Do as I tell you. It--it may bite you, if you stir."
Ben felt the creature as the boy had done. He lay shivering.
Slowly the great insect turned and made its way from the sailor's neck
to the flooring, then up the side of the boat. Ralph, seizing a rope's
end, struck a furious blow, but missed. With lightning-like speed the
spider ran up the side of the boat, sprang upon the water where it
floated like a feather, and pushed towards shore.
But Ben had seized an oar and now came down with a splash that sent a
shower of spray about and momentarily blinded them both.
"There! Look yonder, Ben!" cried Ralph. "Confound the luck!"

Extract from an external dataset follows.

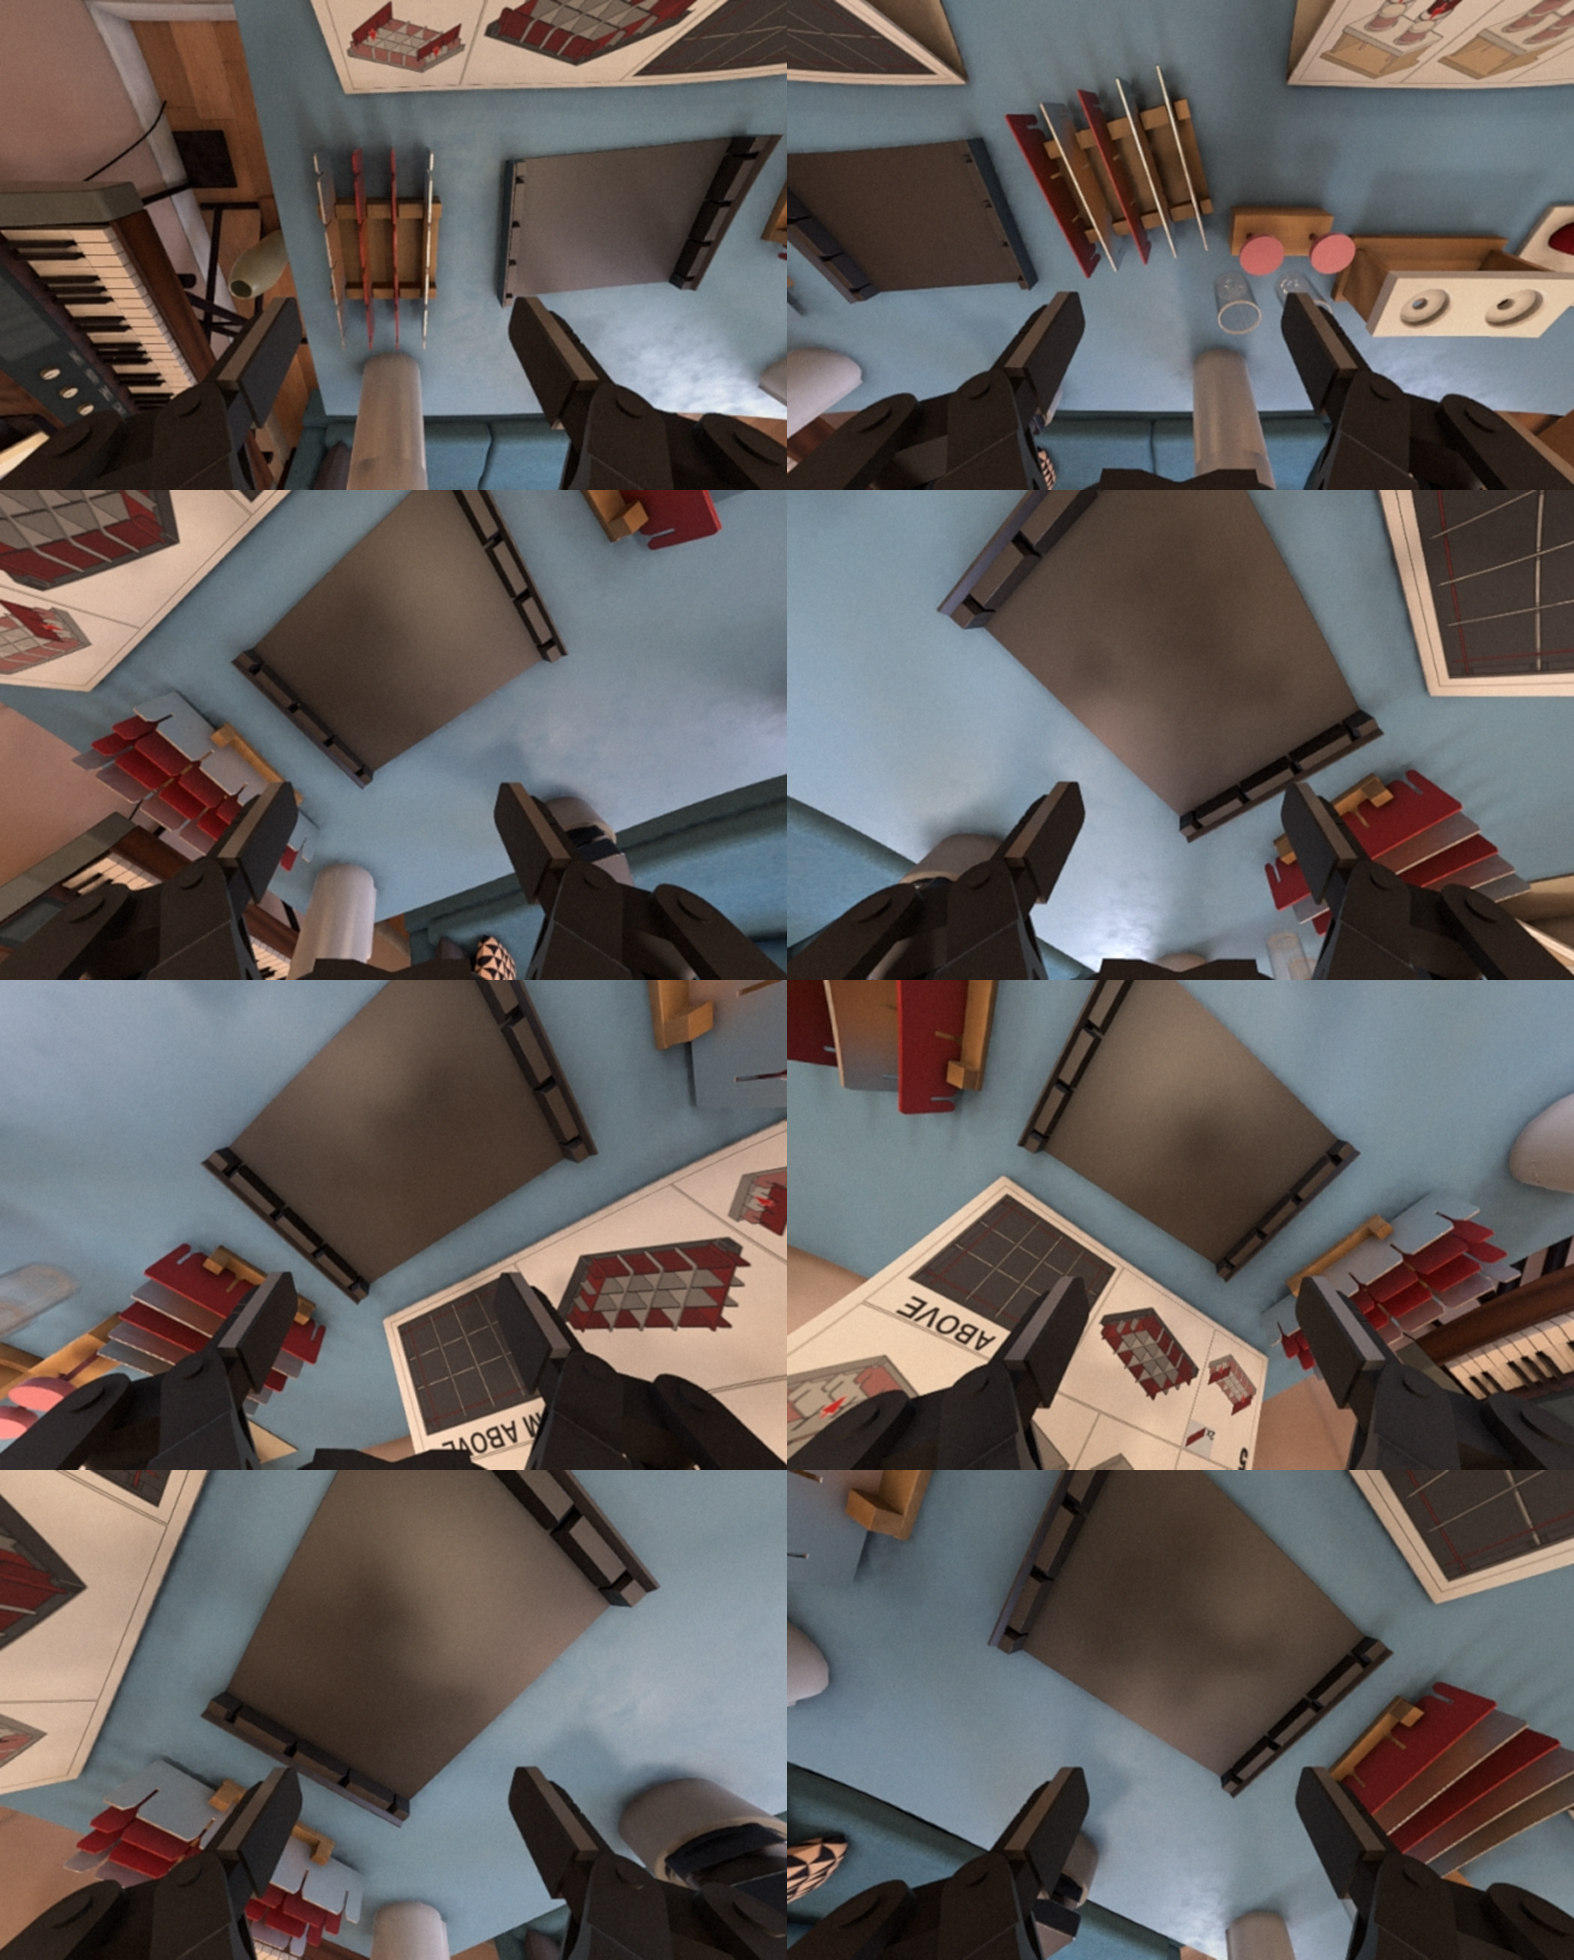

The spider was swiftly crawling up the bank, where it quickly
disappeared beneath a tussock.
"That beats all the creatures I ever seen," said Ben. "He must be the
great grandfather of all the spiders hereabout."
Mr. Duff, also awakened by the noise, now suggested that it was time
they were going on. While proceeding up stream Ralph related his own
and Ben's experience with the spider, whereat the mate laughed heartily.
"I am familiar with the species," said he. "True, they do look scary
enough, but, strange to say, they are perfectly harmless. Instead of
teeth, their mouth is supplied with a kind of suction apparatus by
which they suck the blood from smaller insects. But they cannot bite,
nor is their touch poisonous. There are other, smaller kinds of
spiders about here, however, whose bite is fatal.